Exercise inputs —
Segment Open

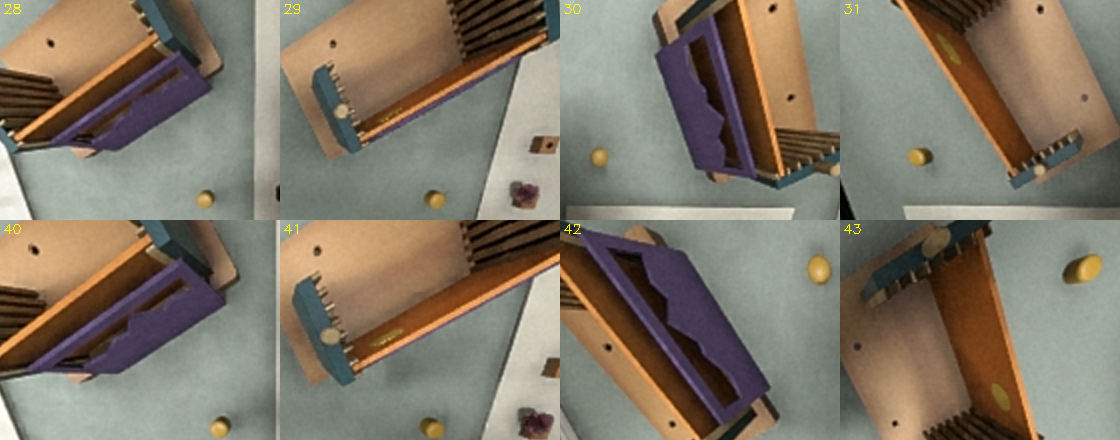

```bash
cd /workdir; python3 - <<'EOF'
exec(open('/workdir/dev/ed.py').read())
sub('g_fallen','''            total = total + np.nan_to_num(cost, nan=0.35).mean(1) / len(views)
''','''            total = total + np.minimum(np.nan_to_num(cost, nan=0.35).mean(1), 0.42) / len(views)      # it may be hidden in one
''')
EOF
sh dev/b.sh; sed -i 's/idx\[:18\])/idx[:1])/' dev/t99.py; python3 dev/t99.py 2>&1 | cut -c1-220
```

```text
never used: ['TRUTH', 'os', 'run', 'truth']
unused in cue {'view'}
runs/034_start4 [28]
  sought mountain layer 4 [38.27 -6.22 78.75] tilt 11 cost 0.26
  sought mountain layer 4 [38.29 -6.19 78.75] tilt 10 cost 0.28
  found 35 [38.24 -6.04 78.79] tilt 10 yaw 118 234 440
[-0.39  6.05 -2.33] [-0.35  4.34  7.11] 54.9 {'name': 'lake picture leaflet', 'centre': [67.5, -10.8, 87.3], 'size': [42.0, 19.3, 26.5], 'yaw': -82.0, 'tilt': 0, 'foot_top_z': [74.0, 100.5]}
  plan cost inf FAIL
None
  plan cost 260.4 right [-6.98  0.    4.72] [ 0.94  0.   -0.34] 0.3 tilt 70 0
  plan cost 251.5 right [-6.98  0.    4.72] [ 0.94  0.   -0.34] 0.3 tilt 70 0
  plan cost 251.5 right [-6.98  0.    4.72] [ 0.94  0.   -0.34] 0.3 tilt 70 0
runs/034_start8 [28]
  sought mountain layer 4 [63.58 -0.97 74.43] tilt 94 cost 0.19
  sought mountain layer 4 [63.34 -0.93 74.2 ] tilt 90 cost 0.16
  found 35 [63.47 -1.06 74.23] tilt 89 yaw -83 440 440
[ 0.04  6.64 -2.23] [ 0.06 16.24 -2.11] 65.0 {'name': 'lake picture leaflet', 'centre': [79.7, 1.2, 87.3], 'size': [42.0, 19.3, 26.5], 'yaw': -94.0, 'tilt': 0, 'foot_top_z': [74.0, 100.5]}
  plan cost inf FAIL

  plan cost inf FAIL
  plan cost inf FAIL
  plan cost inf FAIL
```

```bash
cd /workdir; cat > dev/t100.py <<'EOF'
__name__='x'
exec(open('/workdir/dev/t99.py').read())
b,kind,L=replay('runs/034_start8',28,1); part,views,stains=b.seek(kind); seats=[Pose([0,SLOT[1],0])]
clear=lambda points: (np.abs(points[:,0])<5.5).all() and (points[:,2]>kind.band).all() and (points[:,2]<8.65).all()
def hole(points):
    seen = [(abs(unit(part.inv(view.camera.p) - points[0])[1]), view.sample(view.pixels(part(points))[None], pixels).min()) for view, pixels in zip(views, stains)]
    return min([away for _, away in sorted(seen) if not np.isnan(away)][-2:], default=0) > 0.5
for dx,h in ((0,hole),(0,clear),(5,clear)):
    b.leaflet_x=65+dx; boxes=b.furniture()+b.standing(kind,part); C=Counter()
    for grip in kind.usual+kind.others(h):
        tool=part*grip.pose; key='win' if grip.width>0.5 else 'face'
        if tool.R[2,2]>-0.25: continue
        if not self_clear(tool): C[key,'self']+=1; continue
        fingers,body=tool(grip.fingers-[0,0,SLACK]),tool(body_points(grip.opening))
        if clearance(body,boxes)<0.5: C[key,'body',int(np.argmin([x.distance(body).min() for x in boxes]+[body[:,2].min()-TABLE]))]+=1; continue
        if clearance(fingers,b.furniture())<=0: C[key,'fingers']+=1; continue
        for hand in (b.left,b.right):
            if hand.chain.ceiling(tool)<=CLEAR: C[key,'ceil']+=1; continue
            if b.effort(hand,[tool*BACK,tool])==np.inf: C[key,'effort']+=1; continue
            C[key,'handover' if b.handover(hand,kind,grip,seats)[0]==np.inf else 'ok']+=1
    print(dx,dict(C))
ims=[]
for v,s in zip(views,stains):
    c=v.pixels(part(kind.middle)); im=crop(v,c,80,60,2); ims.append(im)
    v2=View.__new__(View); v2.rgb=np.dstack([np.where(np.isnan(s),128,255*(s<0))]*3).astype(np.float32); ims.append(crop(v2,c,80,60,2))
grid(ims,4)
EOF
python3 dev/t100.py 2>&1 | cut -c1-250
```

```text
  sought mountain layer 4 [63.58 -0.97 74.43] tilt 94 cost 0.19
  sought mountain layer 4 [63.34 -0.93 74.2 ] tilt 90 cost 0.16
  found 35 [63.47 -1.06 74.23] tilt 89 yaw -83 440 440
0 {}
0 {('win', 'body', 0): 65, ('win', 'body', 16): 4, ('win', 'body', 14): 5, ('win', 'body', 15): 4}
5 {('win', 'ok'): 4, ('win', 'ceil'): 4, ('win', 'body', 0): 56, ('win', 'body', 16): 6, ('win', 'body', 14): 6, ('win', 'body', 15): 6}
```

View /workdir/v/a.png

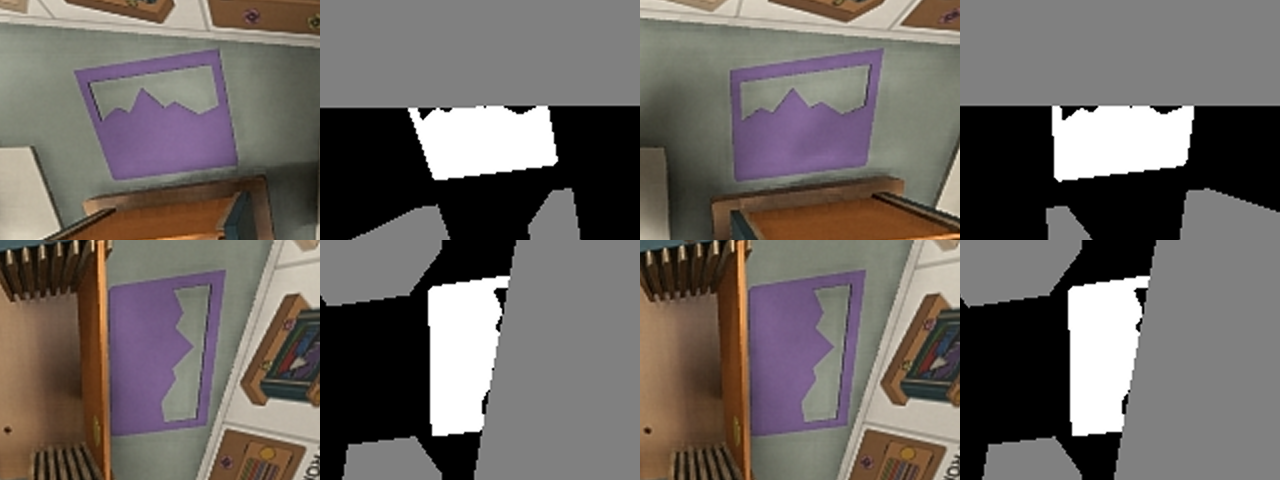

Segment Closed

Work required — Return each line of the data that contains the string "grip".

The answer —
    for grip in kind.usual+kind.others(h):
        tool=part*grip.pose; key='win' if grip.width>0.5 else 'face'
        fingers,body=tool(grip.fingers-[0,0,SLACK]),tool(body_points(grip.opening))
            C[key,'handover' if b.handover(hand,kind,grip,seats)[0]==np.inf else 'ok']+=1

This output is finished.